I spent twelve hours in Portland last Friday. I had visited Vancouver three times in the past year but had not travelled south to Oregon. Crossing the Columbia River Bridge was a spectacular entrance into the state and city. Of Portlandia and tax-free shopping fame, Portlanders were friendly and I adored their boutiques. A stoic posy of daffodils defied the cool temperatures, sheltered by a flowering camellia tree.

Coffees and almond croissants at Barista fuelled our morning. A late lunch was at Pok Pok, the only restaurant I know of in Portland.

A curious structure of wooden beams, corrugated roofing and bamboo walls, the aesthetics were of Southeast Asian hawker stalls.

Festive lights twinkled and the heater glowed. Water was steeped in pandan leaves which tasted of toasted rice.

The dense menu detailed ingredients and cooking methods for each dish.

Although tempted by a Vietnamese coffee with condensed milk, I was already buzzing from two caffeinated beverages. I selected a glass of cha manao instead, a Thai iced tea with fresh lime juice. It was refreshing and its delicate sweetness tempered the bold flavours.

Three of us shared four main courses and one dessert. The Pok Pok special was a plate of game hen (kai yaang) and papaya salad. Roasted on a rotisserie over charcoal, the portions of chicken were smoky and tender. The spicy sweet and sour, and tamarind dipping sauces were appetizing, so much so that I emptied the remainder onto coconut rice and sticky rice. Julienne green papaya, halved cherry tomatoes, batons of snake beans and crunchy peanuts were mixed with Thai chilli, lime juice, tamarind, fish sauce, garlic and palm sugar.

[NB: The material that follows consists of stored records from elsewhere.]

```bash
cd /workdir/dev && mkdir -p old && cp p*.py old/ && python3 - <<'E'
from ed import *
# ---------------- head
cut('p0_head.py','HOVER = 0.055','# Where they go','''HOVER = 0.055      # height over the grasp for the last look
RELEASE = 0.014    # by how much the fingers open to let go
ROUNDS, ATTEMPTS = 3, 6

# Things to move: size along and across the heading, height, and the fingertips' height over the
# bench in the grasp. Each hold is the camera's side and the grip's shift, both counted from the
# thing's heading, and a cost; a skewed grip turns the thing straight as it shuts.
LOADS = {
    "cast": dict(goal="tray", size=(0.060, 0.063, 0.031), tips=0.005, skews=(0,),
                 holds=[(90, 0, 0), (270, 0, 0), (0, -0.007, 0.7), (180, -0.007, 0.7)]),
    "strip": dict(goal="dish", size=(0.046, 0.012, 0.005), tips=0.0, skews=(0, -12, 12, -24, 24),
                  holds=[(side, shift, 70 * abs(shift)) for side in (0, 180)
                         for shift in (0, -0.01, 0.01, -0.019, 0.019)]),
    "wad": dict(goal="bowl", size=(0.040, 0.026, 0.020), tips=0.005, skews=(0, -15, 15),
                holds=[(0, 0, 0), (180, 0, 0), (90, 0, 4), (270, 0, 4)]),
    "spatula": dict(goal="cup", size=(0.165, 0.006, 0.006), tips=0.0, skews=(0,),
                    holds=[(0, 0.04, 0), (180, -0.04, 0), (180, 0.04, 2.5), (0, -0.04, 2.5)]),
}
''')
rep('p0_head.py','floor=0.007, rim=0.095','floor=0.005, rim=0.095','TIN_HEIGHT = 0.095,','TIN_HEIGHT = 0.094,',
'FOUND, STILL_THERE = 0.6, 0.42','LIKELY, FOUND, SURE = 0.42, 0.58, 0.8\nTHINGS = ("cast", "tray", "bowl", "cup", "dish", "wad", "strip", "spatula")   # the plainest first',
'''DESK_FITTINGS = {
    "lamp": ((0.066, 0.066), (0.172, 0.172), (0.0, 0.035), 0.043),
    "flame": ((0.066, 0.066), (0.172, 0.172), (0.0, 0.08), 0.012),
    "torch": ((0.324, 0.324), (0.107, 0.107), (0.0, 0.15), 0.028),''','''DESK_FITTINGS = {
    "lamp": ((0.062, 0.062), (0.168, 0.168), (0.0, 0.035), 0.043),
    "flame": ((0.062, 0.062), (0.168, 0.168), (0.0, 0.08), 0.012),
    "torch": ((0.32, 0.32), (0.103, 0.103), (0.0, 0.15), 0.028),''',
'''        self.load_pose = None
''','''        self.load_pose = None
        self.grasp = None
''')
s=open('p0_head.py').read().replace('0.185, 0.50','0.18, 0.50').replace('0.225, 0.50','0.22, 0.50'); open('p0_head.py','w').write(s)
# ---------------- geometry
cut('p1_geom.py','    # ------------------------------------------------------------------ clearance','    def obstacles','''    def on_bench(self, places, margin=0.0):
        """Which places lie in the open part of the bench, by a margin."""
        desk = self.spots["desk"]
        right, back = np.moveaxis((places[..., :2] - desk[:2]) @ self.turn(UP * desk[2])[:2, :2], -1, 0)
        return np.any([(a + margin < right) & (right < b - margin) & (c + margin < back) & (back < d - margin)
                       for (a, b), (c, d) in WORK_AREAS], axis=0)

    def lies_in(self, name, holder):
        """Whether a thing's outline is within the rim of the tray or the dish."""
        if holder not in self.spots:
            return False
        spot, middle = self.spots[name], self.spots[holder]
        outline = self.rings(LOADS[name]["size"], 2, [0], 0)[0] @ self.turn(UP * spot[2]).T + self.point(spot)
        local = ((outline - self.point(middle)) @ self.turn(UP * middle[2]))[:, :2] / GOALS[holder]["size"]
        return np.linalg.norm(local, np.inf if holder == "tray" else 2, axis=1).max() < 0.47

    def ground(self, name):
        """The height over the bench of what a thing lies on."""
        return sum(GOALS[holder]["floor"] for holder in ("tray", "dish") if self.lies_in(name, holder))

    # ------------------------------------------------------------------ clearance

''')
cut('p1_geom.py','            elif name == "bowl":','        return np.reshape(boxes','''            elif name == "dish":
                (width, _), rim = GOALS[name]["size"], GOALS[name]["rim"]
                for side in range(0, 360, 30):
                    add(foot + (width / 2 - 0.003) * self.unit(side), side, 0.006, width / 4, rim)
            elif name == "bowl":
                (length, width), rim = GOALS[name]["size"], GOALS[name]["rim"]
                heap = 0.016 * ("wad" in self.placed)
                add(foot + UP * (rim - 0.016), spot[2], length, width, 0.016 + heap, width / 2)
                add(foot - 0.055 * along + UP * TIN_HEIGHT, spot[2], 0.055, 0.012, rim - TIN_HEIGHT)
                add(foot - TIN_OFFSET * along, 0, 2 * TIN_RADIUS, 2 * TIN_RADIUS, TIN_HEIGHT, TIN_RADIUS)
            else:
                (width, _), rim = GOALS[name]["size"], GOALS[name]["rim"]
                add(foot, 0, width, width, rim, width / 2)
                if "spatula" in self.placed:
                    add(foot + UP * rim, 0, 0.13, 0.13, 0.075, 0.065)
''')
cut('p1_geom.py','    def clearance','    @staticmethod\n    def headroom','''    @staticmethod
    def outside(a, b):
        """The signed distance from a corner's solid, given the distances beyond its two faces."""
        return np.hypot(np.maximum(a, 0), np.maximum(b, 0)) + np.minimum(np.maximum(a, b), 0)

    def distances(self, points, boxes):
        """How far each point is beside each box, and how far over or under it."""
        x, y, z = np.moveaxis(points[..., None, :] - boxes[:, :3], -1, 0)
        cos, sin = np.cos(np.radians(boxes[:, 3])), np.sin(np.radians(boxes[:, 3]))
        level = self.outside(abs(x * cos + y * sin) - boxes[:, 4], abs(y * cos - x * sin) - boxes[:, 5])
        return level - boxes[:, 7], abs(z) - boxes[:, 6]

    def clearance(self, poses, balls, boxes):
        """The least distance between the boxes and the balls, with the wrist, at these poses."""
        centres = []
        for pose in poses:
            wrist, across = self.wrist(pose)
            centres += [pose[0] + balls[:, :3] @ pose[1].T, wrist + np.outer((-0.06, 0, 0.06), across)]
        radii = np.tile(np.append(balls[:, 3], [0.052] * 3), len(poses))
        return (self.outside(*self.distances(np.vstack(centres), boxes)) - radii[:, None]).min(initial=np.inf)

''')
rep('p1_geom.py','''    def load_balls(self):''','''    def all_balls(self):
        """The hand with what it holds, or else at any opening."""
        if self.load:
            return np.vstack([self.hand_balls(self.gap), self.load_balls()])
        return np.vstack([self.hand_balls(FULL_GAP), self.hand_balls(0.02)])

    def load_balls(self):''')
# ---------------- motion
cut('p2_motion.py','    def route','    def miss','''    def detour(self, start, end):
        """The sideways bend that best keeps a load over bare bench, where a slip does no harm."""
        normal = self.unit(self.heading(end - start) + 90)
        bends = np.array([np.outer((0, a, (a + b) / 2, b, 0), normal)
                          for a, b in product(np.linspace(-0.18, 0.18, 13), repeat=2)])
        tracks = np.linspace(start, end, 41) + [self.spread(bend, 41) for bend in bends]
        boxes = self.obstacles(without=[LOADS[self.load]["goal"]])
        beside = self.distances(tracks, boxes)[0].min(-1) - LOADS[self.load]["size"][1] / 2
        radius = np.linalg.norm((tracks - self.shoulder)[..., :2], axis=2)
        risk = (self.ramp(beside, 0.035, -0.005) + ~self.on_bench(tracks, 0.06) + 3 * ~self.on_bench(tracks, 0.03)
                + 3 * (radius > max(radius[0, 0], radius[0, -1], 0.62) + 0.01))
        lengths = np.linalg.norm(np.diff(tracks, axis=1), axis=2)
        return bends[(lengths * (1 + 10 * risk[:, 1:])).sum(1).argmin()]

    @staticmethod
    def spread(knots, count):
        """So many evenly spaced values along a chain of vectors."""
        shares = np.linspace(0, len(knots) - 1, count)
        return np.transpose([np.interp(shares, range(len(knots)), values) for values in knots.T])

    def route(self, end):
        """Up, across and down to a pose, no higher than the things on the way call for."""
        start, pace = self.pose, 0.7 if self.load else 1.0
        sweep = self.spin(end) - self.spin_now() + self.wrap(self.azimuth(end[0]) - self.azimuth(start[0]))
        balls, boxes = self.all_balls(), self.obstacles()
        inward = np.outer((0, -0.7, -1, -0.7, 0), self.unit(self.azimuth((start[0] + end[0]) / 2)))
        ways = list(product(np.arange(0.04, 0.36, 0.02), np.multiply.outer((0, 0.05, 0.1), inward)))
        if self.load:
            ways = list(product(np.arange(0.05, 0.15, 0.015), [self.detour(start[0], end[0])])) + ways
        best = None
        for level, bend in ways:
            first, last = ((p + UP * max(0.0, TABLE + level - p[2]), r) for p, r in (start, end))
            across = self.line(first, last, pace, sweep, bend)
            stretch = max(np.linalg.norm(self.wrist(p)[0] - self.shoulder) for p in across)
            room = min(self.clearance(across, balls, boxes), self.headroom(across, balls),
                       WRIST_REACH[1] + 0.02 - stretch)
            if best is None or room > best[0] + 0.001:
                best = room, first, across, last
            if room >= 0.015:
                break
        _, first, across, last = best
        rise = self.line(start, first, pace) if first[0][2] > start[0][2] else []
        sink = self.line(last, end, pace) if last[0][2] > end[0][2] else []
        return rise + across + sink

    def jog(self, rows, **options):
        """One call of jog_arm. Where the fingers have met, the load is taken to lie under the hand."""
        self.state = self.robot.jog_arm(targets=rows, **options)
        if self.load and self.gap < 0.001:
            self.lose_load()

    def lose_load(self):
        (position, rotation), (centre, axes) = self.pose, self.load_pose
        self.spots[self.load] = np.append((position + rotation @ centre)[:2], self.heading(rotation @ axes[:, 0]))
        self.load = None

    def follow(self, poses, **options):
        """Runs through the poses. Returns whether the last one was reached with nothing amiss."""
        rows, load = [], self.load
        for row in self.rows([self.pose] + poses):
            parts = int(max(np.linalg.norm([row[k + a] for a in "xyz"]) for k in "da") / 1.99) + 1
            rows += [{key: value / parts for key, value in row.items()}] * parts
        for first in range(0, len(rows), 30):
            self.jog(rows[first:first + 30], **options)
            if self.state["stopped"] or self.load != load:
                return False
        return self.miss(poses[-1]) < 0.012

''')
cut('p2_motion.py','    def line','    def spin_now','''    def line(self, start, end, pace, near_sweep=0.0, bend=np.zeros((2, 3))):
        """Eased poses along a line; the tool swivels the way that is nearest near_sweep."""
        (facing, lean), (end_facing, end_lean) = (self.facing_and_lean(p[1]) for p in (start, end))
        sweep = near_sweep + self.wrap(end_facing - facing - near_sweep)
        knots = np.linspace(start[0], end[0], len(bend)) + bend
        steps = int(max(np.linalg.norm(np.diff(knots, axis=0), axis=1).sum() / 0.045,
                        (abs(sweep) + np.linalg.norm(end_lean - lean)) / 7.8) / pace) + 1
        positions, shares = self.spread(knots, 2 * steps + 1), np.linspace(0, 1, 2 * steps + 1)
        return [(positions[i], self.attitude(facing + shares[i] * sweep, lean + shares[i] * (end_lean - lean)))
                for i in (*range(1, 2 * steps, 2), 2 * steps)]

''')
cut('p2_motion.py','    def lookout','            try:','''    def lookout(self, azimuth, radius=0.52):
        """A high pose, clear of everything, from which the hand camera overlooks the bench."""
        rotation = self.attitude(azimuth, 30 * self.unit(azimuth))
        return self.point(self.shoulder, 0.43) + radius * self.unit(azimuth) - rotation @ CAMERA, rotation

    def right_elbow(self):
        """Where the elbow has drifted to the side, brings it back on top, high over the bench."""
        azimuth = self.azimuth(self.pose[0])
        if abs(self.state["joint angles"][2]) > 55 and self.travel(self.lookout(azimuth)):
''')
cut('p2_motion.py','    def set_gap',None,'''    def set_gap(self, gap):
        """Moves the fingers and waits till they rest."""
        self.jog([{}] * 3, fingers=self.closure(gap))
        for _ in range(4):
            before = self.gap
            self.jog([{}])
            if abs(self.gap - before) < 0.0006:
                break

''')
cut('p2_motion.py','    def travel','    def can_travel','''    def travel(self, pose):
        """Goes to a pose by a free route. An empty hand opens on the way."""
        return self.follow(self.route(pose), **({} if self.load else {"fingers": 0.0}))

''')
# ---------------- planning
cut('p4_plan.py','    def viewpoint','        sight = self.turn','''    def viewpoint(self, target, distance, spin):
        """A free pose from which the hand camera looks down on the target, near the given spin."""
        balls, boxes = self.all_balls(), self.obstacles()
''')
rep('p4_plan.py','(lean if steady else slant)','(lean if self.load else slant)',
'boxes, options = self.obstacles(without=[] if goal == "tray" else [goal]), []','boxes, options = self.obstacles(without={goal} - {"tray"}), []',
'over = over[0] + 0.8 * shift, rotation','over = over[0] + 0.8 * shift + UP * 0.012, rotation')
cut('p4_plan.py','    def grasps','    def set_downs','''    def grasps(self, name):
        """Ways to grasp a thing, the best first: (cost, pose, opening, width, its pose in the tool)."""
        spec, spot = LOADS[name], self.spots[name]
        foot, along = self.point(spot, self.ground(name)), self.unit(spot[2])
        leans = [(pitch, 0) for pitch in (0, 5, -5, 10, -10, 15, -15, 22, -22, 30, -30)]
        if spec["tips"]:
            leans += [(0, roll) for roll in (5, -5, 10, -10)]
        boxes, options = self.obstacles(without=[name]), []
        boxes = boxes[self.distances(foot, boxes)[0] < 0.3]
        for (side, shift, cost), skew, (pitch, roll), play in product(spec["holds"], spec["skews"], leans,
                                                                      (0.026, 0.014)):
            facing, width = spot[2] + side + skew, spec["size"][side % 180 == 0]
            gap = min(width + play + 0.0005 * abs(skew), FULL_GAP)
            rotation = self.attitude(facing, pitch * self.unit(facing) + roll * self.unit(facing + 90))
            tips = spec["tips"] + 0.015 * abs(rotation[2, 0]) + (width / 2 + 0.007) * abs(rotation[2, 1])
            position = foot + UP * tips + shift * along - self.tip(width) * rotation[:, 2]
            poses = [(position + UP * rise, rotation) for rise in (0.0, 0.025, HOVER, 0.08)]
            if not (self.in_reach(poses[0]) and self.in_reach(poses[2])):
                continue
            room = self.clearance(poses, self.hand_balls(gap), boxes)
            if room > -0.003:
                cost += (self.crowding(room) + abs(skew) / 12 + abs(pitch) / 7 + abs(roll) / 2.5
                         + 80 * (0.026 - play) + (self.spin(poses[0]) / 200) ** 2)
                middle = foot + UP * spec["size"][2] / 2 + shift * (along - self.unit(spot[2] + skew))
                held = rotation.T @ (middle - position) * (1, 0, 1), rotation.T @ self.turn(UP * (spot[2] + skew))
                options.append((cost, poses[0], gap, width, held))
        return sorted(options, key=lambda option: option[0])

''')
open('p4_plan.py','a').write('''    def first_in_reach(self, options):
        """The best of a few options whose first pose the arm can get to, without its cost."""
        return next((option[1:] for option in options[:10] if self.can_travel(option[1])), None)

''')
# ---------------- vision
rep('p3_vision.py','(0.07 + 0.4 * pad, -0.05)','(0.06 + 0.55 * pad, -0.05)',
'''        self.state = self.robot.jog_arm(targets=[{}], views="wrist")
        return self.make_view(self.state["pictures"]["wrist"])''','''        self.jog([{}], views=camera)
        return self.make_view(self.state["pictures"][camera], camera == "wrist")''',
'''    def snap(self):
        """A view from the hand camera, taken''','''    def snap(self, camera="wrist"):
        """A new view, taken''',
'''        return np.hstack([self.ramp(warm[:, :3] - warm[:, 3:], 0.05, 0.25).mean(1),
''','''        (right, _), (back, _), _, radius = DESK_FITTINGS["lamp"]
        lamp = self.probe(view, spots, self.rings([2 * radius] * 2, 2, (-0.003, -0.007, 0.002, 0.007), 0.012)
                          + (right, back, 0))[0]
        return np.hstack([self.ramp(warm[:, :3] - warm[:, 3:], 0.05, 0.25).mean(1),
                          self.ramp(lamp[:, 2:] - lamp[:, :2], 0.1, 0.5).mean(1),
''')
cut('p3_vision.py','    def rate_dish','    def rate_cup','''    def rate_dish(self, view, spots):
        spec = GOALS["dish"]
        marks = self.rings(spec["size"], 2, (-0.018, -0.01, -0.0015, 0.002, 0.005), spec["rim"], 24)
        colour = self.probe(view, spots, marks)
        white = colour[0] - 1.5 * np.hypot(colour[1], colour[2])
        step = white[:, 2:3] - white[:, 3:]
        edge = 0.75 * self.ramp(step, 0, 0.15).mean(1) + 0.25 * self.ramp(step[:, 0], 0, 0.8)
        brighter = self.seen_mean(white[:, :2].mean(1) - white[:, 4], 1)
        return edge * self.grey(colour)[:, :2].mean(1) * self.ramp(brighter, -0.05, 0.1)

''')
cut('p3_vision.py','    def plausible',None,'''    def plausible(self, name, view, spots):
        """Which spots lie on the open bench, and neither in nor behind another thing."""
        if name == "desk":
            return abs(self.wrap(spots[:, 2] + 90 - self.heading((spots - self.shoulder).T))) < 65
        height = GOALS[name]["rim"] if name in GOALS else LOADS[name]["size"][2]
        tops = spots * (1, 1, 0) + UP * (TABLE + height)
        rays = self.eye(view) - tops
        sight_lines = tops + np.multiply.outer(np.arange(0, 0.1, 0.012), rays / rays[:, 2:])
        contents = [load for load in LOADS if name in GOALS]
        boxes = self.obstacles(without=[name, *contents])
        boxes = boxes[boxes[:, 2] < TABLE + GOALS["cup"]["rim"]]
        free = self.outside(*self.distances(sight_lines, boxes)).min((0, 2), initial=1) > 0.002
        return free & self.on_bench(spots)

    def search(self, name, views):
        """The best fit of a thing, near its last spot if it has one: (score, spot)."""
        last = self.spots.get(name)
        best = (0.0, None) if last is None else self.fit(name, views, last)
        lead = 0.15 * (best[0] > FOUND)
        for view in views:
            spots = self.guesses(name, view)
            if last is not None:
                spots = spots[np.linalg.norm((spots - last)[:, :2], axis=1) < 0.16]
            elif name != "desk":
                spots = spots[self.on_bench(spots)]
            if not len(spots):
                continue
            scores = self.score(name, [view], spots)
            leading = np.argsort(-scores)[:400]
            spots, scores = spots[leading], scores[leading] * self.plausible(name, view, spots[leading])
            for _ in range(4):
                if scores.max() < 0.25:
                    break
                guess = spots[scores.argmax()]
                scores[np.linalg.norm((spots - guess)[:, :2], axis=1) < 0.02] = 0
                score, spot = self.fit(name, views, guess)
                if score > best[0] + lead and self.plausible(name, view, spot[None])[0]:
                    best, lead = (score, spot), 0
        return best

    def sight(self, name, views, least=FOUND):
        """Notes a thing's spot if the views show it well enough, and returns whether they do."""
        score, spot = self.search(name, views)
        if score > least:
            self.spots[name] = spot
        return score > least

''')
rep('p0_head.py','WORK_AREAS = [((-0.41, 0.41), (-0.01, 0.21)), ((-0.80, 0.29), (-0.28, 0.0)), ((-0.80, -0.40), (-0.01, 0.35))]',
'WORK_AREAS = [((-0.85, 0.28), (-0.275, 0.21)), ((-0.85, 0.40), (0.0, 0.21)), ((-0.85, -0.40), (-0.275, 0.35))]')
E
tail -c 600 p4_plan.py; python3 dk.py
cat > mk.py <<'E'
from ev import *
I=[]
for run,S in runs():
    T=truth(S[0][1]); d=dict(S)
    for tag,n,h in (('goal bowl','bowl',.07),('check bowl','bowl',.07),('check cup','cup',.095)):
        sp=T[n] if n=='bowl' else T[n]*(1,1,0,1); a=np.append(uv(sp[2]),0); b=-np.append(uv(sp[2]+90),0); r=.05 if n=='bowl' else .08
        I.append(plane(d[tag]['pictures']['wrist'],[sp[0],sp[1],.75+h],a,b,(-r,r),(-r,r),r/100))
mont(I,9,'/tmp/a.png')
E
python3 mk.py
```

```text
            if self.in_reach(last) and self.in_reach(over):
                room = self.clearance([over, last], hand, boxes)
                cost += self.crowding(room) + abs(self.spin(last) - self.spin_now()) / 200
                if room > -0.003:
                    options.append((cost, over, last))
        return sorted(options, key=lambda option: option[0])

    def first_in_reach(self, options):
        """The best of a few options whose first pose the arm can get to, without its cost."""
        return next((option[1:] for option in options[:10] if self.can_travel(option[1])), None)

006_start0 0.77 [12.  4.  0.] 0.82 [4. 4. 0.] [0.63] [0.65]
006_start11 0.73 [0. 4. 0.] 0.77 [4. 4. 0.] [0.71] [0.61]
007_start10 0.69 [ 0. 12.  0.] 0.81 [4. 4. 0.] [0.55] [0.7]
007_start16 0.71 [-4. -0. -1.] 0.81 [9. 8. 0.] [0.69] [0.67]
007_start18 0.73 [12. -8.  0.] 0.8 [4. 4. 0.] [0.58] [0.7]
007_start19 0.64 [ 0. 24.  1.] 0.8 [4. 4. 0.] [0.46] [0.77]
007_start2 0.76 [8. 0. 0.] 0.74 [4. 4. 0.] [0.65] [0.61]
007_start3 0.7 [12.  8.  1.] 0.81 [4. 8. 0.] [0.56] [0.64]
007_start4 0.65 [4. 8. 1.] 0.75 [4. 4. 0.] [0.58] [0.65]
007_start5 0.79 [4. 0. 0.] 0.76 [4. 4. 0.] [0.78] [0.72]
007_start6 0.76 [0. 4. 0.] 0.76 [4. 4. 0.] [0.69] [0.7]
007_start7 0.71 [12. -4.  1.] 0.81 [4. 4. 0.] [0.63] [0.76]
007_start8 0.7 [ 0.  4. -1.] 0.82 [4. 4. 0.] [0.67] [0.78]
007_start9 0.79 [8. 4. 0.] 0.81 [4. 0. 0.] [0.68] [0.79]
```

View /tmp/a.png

Next was gulf prawns grilled over charcoal (kung phao). The charred shell peeled easily and the succulent crustacean was swirled in the shallow bowl of lime, garlic, coriander root and chilli sauce.

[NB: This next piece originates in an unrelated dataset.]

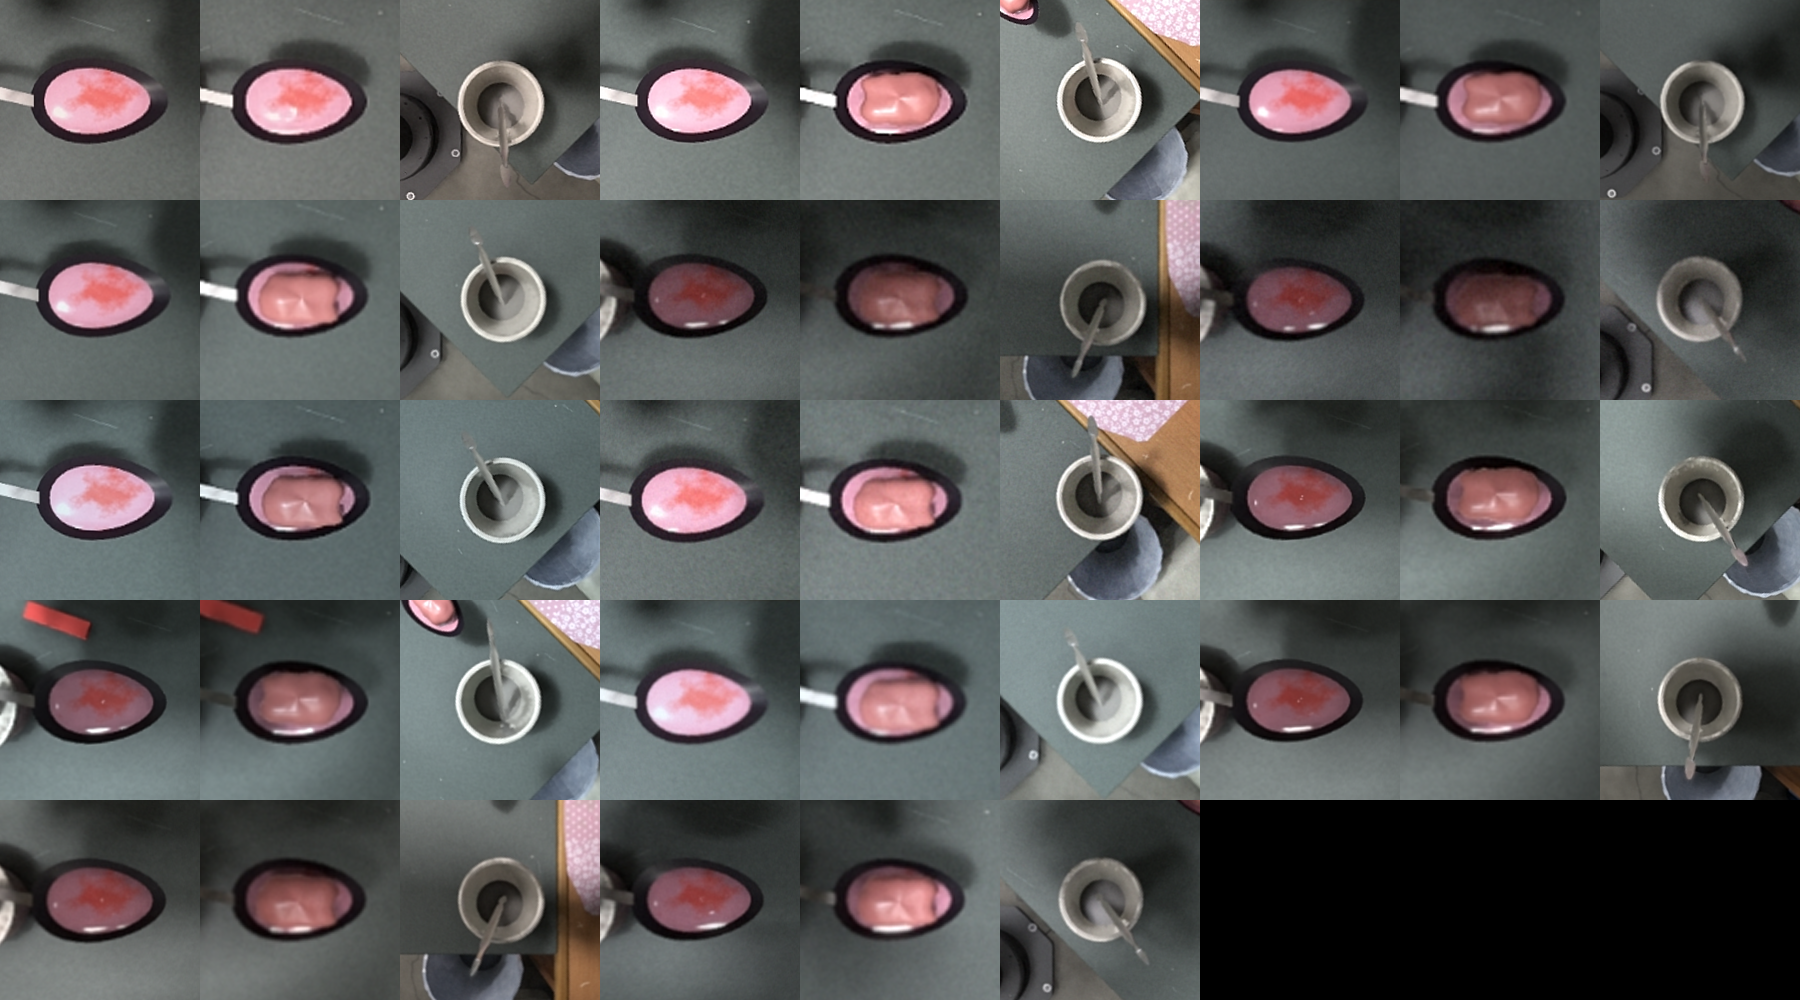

Ike’s Vietnamese fish sauce wings are a Pok Pok signature. Marinated in fish sauce and palm sugar, deep fried, and tossed in caramelised Phú Quốc fish sauce (nước mắm) and garlic, the poultry was served with pickles, lettuce and slices of cucumber. The chicken wings were an ominous crimson and each bite numbed our mouths. Our lips tingled and our fingers sticky, they were a fiery highlight.

A classic Thai stir-fried rice noodles, the phat si ew was silky and peppery. A dark soy tan, and flecked with Carlton Farms pork, Chinese broccoli and egg, I would have been happy eating only this as my meal.

We ignored the durian dessert and ordered the coconut ice cream sandwich. Wedged in a brioche bun on a bed of sticky rice were four scoops of coconut jackfruit ice cream sprinkled with peanuts and drizzled with condensed milk. We requested no chocolate syrup and also abandoned the bread. Coconut, sticky rice, peanuts and condensed milk were a pleasing combination.

Pok Pok readied us for an afternoon of shopping!